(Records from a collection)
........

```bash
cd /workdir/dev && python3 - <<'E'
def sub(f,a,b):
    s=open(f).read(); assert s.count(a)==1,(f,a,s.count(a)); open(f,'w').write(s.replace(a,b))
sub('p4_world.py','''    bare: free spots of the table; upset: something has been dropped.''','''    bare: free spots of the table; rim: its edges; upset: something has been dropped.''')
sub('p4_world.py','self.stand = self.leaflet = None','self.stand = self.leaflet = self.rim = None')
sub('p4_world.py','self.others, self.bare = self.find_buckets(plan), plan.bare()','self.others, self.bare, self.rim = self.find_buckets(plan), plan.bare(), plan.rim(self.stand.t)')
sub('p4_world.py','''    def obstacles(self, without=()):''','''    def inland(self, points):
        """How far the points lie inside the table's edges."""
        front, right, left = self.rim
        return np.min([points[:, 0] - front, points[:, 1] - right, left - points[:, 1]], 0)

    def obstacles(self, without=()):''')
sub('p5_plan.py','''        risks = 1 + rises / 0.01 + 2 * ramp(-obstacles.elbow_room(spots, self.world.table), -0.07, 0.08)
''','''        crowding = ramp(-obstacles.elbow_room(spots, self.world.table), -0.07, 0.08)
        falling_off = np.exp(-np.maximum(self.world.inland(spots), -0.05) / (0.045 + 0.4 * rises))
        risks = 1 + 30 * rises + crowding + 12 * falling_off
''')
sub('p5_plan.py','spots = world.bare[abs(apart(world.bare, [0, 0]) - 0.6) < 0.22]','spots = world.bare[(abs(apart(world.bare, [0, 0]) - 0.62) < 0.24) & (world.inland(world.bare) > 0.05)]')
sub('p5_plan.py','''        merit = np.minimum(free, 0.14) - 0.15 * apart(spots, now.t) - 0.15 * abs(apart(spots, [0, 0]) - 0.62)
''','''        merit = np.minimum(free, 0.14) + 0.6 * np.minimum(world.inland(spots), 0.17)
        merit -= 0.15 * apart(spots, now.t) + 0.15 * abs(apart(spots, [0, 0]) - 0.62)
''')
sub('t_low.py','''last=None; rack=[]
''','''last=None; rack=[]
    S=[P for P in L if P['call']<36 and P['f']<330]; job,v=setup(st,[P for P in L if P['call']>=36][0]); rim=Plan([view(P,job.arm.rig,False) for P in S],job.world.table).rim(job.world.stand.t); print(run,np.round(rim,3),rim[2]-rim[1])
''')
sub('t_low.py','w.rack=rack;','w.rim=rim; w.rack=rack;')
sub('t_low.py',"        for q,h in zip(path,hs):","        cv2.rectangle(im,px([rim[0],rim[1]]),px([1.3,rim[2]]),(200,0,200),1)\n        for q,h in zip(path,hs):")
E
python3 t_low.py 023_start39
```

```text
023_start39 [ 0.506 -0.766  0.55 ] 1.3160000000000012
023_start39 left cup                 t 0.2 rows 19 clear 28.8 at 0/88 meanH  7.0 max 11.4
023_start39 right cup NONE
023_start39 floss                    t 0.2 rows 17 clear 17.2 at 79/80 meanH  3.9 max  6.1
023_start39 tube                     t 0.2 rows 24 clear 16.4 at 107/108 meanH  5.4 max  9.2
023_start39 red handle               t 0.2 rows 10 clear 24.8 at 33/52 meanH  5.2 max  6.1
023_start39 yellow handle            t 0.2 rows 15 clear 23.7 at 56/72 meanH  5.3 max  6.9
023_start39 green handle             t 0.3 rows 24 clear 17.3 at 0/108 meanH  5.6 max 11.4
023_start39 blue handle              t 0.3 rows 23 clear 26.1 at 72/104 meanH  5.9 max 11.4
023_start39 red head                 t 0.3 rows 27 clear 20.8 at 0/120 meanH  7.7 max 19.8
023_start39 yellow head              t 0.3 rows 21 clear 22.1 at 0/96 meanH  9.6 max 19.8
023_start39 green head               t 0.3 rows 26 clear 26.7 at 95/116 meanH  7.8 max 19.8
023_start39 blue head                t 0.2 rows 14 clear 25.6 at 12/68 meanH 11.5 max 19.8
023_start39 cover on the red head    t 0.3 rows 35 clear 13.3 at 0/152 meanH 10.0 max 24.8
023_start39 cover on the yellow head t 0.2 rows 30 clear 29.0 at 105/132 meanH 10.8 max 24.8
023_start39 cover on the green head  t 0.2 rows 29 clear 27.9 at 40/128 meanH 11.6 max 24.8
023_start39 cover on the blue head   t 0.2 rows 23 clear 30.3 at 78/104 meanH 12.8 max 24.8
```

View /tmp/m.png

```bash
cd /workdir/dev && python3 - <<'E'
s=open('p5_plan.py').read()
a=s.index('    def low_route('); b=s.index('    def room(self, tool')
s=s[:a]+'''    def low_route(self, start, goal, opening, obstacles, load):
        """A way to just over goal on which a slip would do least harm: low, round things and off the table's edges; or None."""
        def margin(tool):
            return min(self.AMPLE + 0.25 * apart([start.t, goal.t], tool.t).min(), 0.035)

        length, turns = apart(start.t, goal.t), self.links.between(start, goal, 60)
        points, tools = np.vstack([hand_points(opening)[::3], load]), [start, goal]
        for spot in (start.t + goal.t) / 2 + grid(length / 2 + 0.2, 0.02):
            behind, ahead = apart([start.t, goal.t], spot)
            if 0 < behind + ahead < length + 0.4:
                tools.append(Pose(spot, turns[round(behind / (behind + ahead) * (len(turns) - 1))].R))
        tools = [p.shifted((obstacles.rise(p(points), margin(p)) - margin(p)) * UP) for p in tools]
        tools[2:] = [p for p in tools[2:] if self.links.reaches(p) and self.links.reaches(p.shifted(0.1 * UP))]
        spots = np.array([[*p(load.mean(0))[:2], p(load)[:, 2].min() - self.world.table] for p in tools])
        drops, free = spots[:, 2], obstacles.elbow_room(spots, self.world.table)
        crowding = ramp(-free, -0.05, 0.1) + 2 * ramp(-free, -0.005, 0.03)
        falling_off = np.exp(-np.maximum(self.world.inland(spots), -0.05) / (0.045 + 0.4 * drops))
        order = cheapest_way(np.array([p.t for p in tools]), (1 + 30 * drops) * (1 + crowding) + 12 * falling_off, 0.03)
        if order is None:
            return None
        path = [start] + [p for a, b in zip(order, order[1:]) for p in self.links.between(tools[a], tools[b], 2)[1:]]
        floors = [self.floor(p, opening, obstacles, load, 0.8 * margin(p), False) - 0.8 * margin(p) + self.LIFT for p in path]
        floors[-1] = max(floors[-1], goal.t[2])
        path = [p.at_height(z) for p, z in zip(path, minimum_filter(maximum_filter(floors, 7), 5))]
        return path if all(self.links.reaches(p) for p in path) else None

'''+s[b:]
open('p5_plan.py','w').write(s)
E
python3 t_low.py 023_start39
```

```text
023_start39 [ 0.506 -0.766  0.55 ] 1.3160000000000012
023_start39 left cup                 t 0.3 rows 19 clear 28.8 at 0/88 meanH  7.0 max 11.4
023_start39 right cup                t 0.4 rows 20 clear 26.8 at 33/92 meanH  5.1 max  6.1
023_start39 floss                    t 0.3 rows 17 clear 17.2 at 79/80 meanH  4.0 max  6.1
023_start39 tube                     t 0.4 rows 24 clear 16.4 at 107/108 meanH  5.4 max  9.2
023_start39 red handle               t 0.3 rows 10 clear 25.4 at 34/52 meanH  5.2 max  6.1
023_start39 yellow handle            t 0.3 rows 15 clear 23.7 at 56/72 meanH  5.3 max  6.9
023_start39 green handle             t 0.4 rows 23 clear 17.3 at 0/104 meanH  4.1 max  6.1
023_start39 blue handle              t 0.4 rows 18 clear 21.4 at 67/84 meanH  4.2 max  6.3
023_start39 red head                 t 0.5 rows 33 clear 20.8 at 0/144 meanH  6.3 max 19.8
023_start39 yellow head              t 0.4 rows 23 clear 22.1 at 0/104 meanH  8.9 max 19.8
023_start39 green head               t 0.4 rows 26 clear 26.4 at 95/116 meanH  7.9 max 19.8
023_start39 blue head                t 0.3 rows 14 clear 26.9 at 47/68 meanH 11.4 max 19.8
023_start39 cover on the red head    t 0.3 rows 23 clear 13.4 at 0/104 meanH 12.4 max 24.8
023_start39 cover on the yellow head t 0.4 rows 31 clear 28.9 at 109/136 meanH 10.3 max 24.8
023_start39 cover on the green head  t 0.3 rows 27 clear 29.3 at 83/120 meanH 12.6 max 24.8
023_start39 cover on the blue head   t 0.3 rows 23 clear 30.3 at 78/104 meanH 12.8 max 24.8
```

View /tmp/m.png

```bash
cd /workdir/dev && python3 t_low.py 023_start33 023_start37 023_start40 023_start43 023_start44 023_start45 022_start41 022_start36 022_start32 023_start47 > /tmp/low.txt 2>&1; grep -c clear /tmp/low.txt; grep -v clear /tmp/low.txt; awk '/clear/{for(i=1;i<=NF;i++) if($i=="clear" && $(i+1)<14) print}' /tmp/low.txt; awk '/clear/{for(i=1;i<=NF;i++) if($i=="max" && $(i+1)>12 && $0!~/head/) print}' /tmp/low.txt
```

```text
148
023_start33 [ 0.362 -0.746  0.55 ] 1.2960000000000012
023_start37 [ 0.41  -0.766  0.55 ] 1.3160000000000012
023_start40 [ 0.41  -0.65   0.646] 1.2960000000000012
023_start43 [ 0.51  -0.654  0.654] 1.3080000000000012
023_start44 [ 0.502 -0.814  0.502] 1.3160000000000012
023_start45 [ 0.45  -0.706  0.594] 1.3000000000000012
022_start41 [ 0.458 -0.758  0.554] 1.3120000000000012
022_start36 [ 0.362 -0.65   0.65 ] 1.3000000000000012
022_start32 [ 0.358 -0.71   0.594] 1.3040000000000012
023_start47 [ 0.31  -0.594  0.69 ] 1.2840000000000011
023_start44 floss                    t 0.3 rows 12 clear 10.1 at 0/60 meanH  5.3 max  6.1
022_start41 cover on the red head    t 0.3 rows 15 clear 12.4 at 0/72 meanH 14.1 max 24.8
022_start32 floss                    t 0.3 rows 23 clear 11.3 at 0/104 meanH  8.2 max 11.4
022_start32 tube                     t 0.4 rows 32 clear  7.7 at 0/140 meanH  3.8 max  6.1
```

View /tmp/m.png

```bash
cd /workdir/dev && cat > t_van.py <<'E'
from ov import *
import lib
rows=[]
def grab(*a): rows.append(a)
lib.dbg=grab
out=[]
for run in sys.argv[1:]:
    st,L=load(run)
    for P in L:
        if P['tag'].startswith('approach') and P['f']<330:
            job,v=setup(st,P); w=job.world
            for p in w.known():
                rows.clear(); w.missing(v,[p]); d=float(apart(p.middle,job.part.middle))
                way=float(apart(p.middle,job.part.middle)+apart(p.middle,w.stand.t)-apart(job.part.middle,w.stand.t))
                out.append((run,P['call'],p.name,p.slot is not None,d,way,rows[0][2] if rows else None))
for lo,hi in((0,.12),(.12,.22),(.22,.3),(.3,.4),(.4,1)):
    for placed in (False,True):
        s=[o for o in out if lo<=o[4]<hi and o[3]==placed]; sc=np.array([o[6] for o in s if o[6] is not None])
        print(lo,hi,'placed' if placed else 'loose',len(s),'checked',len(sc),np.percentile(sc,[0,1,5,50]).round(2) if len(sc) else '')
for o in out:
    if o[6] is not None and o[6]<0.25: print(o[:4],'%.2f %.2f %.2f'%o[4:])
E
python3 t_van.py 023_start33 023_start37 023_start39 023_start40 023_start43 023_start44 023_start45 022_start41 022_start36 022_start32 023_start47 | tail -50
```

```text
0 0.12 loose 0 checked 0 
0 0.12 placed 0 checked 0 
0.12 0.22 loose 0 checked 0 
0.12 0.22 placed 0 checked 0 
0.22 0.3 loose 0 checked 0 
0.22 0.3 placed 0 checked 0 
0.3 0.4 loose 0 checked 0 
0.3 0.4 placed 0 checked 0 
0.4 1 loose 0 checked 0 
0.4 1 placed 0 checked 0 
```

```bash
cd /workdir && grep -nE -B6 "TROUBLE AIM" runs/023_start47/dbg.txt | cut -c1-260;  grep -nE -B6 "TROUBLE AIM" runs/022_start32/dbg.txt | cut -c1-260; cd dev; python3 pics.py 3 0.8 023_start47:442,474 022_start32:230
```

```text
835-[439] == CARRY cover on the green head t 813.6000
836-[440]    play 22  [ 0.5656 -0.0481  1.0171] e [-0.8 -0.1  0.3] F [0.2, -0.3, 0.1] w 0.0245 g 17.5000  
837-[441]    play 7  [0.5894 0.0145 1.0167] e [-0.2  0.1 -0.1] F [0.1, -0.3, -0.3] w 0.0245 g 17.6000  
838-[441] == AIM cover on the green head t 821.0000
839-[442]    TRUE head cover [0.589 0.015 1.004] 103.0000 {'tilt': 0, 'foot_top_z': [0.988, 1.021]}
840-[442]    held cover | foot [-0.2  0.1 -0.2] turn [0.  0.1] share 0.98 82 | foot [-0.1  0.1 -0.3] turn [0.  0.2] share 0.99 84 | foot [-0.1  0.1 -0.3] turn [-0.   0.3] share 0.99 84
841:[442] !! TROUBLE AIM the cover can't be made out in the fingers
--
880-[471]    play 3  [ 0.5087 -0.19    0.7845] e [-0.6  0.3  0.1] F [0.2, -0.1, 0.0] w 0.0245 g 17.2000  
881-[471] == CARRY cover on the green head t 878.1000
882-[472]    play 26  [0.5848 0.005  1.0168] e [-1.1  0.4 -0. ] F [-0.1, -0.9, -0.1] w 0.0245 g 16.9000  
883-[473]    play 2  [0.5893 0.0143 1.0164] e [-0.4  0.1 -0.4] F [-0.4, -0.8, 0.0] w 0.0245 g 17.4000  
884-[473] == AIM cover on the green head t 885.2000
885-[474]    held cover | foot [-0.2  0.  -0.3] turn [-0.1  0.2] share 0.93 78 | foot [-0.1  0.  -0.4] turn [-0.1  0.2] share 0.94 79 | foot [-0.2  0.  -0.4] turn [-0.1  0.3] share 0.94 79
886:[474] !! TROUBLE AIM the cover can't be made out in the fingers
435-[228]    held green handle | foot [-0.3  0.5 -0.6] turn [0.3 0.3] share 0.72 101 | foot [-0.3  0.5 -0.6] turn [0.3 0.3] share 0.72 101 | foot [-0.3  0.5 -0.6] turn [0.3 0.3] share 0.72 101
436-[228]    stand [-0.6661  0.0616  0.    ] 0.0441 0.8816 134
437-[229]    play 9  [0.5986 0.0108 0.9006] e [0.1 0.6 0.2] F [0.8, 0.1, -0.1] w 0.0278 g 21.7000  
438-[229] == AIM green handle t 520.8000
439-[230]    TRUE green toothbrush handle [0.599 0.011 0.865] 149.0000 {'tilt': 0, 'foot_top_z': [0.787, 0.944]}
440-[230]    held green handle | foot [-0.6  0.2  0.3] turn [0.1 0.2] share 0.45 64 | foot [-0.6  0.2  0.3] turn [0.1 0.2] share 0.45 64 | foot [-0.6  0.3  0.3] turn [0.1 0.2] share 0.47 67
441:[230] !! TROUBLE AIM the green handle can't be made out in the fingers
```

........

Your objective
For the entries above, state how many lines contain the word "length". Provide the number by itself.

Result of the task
3